И он шепчет, что всё не так, ошибка вышла, смеётся нервно, даже рвано, как ишак в пути на гору.

И, бросаясь вперёд, он хочет только одного — выбраться из этого замкнутого круга, где есть только "хорошо" и "плохо". Он хочет золотую середину, но найти её не может и тычется как слепой куда-нибудь, в надежде не попасть впросак. И, поймав яркий солнечный луч, Наруто звонко кричит, так, чтобы слышали все. И его слышат.

И, убегая далеко, он просит всё на свете: небеса, удачу, судьбу — чтобы сзади никого не было. Чтобы никто не бежал за ним следом, потому что не может он больше. Если назад, то всё по-старому — круговорот, а нужно новое, и он бежит — спешно, стремглав, чтоб не догнали, не смогли. И смеётся от души, ибо у него девятнадцатое лето, на улице жарко, а на нём полосатая рубашка и снова всё хорошо.

Пока не оборачивается, чтобы зацепить ладонью ускользнувший луч. А там, напротив, антрацитовые глаза и белая рубашка с красным накладным карманом. И всё летит к чертям — в бездну.

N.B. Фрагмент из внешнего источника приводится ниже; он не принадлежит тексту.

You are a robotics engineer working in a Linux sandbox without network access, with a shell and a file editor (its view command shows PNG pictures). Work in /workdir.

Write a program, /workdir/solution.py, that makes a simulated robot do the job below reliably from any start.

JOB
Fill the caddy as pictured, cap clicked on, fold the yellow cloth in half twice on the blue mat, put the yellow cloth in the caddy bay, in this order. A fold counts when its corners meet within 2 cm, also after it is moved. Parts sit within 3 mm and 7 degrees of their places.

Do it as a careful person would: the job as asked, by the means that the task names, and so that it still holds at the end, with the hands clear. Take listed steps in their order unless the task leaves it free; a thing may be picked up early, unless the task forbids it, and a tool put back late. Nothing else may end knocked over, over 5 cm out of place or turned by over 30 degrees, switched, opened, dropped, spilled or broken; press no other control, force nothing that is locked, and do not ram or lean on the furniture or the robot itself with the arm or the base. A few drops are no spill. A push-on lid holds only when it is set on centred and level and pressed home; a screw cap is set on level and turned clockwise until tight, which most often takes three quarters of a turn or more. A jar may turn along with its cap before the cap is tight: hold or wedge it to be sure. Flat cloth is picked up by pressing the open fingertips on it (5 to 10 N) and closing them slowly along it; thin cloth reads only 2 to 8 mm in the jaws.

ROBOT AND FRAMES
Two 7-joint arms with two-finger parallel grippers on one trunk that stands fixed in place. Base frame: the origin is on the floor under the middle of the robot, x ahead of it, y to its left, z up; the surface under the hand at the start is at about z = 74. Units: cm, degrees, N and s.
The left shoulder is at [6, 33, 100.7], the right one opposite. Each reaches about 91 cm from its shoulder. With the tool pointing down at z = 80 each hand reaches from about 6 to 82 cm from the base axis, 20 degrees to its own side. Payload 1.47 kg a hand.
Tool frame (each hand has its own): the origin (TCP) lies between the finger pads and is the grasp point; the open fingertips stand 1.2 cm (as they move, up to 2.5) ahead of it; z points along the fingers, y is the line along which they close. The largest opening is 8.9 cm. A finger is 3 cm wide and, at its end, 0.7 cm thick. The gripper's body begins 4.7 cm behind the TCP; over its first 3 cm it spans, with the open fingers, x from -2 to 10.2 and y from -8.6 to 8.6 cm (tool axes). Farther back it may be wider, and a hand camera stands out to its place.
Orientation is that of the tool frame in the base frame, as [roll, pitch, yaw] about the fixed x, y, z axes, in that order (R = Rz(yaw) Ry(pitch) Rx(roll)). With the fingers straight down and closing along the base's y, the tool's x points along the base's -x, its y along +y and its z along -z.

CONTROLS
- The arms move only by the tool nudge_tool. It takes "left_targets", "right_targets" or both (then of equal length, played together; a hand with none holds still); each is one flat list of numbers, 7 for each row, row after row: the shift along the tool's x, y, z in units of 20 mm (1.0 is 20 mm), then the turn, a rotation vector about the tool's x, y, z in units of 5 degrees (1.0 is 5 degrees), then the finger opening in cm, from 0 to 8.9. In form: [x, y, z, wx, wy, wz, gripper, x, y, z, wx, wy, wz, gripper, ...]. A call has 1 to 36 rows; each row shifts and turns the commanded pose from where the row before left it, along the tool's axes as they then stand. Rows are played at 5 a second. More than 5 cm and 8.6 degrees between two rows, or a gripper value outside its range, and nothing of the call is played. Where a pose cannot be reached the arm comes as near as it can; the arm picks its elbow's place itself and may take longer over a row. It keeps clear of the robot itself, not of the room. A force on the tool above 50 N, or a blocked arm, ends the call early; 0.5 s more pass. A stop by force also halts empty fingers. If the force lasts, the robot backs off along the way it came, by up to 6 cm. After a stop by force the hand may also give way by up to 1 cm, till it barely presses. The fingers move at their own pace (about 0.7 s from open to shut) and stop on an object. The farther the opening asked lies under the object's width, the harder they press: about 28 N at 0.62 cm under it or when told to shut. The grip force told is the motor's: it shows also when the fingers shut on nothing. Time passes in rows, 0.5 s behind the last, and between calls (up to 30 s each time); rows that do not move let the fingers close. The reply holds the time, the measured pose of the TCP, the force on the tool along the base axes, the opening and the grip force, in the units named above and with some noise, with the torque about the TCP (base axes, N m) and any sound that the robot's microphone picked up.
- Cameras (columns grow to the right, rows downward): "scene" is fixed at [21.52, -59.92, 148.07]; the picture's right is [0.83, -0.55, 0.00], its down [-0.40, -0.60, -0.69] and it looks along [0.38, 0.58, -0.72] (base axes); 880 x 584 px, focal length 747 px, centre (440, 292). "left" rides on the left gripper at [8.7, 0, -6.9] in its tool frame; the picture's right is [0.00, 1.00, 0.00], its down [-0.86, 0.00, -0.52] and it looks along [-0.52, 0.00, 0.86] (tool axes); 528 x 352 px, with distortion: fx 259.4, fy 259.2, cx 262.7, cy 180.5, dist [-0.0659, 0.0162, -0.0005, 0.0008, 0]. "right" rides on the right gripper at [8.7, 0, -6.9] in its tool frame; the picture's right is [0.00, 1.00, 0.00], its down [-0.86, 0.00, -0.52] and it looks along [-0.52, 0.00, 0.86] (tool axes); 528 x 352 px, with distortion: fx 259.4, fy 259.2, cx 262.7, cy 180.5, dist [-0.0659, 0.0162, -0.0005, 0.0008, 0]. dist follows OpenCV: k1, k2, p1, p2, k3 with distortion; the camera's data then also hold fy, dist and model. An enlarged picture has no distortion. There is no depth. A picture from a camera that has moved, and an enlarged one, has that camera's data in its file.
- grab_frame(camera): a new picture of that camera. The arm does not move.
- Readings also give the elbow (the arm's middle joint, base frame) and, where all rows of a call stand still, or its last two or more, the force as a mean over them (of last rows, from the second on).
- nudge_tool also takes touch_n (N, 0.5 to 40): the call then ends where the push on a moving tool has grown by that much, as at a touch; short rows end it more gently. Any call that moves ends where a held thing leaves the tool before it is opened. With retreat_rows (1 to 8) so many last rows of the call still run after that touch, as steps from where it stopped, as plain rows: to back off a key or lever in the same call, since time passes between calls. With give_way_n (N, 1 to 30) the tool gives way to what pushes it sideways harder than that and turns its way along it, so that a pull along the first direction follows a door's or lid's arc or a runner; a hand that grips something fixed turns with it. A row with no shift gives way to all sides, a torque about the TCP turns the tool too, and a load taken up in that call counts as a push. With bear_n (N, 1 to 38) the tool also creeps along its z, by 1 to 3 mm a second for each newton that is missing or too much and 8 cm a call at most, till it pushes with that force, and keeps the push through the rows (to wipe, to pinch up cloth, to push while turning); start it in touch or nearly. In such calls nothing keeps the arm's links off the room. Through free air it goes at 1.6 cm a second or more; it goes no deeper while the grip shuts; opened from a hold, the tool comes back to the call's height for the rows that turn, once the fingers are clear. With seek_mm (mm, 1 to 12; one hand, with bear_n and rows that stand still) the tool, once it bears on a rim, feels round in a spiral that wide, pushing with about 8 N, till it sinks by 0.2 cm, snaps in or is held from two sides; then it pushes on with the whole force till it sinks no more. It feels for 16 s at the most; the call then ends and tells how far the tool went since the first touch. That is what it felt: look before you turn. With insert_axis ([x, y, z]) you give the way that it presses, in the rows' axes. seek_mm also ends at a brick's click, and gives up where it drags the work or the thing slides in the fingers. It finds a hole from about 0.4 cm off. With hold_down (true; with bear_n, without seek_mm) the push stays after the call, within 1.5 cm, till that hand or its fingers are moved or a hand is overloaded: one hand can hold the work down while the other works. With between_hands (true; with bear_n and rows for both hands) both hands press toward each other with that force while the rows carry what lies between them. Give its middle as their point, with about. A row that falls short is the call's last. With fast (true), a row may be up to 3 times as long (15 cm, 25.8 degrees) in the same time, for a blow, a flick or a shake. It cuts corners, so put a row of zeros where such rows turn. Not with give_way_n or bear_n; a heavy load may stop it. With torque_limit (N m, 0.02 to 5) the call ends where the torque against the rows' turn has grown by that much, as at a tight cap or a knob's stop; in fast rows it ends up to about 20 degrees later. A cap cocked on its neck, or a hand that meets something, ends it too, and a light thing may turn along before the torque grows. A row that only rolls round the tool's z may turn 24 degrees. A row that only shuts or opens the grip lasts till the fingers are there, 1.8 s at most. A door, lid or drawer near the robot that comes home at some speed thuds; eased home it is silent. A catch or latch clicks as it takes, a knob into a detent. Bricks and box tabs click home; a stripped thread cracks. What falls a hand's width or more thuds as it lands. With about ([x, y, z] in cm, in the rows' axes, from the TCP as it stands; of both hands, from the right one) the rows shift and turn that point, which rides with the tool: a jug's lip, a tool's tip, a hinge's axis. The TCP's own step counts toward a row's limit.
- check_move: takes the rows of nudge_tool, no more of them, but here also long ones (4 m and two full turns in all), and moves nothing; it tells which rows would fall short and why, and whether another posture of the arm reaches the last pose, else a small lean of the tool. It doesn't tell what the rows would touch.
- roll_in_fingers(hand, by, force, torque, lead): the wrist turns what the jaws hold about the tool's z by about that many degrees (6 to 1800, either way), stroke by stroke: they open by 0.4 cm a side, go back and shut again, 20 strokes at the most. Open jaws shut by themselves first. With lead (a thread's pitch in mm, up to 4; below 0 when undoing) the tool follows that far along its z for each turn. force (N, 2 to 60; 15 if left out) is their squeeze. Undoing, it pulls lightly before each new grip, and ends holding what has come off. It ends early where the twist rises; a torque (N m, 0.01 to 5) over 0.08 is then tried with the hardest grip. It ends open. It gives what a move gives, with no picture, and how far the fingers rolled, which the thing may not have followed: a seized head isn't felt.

Вот рана, вот кровь. А вот человек, заставляющий умирать по десятку раз за одну короткую жизнь. И вроде бы плохо (опять), но нет, скажет Саске. Он говорит, всё хорошо, и Наруто верит, и ноги тормозят, направляя корпус обратно. Говорит, не убежишь, и тянет руку, за которую Наруто хватается как утопленник за соломинку.

И по сердцу бьёт привычная цикличность.

***



По расписанию перекур, но зажигалки нет, а фильтр изрядно помялся между губ. Саске сплёвывает, и вроде уже завернулся, когда рука, с мягким отливом бронзы от загара, появляется аккурат перед сигаретой, щёлкая и зажигая. Едкий дым заклубился в спиралях глотки. Оранжевая зажигалка захлопнулась, исчезнув.

Сзади он — белокурый мальчик из дома напротив, вечно сбегающий и улыбающийся так, что в груди каждый раз что-то щёлкает как рубильник.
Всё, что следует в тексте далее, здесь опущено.